Unterrichten im Winter der Pandemie

Wie Lehrer in Berlin und Brandenburg Präsenzunterricht unter Corona-Bedingungen meistern.

  • Maximilian Breitensträter
  • Lesedauer: 5 Min.

Alle 15 bis 20 Minuten wird es frostig kalt im Klassenzimmer. Das haben die Schüler inzwischen verinnerlicht.
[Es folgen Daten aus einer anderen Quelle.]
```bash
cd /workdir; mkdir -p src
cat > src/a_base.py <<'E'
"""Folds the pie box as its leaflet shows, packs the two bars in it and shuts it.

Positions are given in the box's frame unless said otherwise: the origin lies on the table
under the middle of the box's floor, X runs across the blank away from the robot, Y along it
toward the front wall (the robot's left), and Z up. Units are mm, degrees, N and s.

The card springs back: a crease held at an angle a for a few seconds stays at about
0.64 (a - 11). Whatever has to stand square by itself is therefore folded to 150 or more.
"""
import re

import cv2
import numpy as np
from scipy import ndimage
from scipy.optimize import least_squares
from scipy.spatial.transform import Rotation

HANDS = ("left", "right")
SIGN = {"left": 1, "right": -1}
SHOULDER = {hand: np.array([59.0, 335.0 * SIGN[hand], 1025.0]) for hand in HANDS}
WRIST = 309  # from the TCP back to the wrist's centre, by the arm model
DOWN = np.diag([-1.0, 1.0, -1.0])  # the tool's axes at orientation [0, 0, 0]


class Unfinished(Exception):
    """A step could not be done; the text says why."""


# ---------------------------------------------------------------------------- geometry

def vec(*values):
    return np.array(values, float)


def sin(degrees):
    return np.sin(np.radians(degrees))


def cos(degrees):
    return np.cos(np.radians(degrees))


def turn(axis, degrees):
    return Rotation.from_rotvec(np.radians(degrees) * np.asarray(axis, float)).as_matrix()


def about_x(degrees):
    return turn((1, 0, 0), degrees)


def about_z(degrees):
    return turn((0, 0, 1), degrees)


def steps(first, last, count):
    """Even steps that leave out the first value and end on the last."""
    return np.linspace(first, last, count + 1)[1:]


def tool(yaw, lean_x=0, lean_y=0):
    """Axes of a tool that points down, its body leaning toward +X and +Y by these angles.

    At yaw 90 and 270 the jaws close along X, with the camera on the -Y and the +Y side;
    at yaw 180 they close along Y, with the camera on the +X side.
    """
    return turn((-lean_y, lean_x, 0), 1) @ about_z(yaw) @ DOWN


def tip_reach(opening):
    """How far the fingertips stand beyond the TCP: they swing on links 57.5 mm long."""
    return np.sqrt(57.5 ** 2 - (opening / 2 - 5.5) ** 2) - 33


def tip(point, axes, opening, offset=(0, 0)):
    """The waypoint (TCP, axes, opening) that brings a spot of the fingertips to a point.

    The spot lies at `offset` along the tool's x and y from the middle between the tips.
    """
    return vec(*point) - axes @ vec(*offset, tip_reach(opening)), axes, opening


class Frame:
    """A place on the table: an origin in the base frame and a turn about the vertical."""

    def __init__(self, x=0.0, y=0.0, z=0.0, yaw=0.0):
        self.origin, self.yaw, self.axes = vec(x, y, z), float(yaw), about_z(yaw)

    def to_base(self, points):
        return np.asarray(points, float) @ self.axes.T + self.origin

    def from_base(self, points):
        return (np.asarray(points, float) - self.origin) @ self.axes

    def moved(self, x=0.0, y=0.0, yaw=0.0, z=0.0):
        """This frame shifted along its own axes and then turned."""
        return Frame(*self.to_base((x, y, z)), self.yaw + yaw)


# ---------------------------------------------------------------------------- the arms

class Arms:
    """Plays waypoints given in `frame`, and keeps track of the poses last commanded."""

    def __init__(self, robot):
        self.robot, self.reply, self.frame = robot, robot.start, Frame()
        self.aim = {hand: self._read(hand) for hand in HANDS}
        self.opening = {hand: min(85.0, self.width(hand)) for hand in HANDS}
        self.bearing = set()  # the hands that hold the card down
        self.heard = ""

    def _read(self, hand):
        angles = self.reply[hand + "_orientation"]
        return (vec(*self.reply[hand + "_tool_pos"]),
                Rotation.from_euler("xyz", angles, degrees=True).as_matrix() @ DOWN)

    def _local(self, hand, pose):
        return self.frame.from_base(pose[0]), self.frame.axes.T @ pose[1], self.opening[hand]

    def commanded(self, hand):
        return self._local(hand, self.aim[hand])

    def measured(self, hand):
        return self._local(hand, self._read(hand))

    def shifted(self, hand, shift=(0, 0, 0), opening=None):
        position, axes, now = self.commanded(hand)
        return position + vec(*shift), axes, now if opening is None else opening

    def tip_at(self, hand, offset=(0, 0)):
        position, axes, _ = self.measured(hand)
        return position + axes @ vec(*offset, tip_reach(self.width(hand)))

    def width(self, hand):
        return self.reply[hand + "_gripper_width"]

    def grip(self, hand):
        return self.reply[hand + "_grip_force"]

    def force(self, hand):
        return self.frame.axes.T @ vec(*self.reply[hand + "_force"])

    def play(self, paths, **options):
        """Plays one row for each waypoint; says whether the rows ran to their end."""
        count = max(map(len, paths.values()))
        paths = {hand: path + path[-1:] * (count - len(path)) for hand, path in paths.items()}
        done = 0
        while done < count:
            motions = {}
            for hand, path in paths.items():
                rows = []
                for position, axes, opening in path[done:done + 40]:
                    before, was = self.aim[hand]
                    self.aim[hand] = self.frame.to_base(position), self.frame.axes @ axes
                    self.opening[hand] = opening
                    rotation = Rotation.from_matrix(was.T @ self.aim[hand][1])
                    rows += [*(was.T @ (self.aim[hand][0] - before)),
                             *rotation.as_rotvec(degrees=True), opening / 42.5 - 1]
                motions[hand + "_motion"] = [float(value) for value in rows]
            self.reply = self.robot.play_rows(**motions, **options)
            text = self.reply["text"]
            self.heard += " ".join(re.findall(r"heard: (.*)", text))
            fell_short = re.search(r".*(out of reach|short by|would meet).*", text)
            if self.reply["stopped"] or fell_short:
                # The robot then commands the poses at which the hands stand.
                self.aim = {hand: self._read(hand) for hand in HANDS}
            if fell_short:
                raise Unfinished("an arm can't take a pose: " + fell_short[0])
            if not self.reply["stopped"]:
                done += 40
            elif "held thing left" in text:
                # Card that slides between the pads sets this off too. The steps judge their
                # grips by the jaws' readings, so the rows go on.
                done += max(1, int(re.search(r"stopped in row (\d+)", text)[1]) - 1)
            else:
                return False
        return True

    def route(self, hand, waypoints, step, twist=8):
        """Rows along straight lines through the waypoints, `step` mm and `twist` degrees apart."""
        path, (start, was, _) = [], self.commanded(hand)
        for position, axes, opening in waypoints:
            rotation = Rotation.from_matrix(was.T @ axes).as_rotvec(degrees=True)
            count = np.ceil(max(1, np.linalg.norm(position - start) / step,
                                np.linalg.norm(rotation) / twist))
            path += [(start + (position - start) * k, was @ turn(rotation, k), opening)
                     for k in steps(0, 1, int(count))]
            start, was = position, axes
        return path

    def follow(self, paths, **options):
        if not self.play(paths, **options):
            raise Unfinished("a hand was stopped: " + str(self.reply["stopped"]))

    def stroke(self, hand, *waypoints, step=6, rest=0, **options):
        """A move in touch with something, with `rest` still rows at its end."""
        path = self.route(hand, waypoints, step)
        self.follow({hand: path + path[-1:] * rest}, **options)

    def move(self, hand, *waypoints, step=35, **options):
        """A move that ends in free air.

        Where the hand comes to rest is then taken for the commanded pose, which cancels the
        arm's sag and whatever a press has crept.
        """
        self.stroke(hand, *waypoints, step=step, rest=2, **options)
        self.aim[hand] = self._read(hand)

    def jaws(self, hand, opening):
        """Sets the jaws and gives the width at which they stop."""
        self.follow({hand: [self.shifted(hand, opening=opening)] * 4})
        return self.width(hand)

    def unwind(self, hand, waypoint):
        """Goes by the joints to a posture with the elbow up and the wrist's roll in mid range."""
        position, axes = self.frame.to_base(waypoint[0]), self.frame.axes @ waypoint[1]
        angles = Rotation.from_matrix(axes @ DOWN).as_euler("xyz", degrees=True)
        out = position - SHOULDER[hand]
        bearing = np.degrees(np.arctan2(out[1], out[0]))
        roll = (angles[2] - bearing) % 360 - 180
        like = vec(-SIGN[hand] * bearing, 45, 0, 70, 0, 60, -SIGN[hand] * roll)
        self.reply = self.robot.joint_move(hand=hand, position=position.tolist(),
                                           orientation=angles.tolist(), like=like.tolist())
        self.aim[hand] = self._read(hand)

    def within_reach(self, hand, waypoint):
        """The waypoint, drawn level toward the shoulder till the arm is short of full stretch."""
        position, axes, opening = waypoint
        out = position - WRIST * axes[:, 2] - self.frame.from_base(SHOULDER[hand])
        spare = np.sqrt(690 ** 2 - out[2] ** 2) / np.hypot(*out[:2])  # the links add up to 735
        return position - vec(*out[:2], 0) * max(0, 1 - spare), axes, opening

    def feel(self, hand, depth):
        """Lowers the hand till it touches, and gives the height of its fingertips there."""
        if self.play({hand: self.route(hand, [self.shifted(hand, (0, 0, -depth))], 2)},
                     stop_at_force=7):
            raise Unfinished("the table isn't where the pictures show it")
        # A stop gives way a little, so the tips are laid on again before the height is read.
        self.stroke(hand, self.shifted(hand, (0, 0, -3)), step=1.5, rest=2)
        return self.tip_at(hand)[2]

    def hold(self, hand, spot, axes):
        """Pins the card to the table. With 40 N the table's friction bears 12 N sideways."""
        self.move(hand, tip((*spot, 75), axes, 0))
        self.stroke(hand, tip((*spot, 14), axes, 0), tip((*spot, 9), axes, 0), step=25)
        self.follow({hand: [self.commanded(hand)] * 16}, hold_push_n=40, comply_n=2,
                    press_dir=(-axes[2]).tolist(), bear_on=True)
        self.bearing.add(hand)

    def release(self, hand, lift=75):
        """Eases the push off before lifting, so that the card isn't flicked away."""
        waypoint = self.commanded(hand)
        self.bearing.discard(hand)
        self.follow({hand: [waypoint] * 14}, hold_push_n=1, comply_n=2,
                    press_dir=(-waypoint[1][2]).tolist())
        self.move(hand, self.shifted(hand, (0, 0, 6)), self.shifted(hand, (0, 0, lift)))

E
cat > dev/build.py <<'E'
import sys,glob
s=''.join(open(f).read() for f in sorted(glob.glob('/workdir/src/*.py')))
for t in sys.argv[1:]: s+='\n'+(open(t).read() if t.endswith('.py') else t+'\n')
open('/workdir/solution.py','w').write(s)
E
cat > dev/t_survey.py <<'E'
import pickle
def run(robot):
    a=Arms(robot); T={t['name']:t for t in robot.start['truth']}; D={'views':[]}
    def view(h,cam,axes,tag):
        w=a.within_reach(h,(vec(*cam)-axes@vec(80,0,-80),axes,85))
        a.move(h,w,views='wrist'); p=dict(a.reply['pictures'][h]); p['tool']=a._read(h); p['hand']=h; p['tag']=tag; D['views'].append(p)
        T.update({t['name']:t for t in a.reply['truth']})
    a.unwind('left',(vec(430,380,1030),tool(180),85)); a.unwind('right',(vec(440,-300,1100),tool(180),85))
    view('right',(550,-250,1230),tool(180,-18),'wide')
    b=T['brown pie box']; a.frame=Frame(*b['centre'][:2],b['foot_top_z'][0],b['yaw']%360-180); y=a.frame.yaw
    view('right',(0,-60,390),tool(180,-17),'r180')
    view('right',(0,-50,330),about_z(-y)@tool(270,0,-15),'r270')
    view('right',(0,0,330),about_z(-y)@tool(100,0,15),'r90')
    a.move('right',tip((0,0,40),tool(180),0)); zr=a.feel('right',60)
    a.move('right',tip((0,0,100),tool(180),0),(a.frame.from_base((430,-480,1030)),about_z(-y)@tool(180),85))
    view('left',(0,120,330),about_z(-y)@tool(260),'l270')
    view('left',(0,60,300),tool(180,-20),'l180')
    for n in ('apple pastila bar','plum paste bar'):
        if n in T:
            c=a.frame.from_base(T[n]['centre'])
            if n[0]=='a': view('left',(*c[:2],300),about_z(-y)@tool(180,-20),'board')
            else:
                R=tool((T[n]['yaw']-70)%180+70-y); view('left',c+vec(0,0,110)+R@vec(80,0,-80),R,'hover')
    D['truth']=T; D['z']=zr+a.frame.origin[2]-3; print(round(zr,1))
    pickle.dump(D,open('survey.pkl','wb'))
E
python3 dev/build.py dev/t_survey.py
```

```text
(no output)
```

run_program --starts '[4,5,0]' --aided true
Wenn Hartmut Stäker auch nur in Richtung der Fenster blickt, so erzählt es der Pädagoge, mummeln sich alle Schülerinnen und Schüler vor ihm in ihre dicken Winterjacken ein – auch Handschuhe und Mützen sind in Windeseile aus der Tasche hervorgekramt. »Bei den Minustemperaturen zurzeit mache ich die Fenster nur kurz zum Stoßlüften auf«, sagt Stäker. »Auch wenn es unangenehm ist, die Schüler wissen, dass wir das zum Gesundheitsschutz machen müssen.«

Stäker ist Lehrer am Oberstufenzentrum (OSZ) Dahme-Spreewald in Lübben. Dort unterrichtet er die 12. und 13. Klasse im Bildungsgang »Berufliches Gymnasium« in den Fächern Recht und Betriebswirtschaftslehre. Seine Schülerinnen und Schüler kommen täglich zum Unterricht. In Brandenburg besteht auch im Lockdown für Abschlussklassen Präsenzpflicht. Das heißt konkret: Schülerinnen und Schüler der Jahrgangsstufen 10, 12, 13 und Auszubildende im letzten Ausbildungsjahr drücken die Schulbank. Auch Förderschulen mit dem sonderpädagogischen Schwerpunkt »geistige Entwicklung« sind geöffnet, sofern eine Allgemein- oder Einzelverfügung eines Landkreises oder einer kreisfreien Stadt es nicht anderes will. Alle anderen Jahrgänge werden in Brandenburg derzeit im digitalen Homeschooling unterrichtet.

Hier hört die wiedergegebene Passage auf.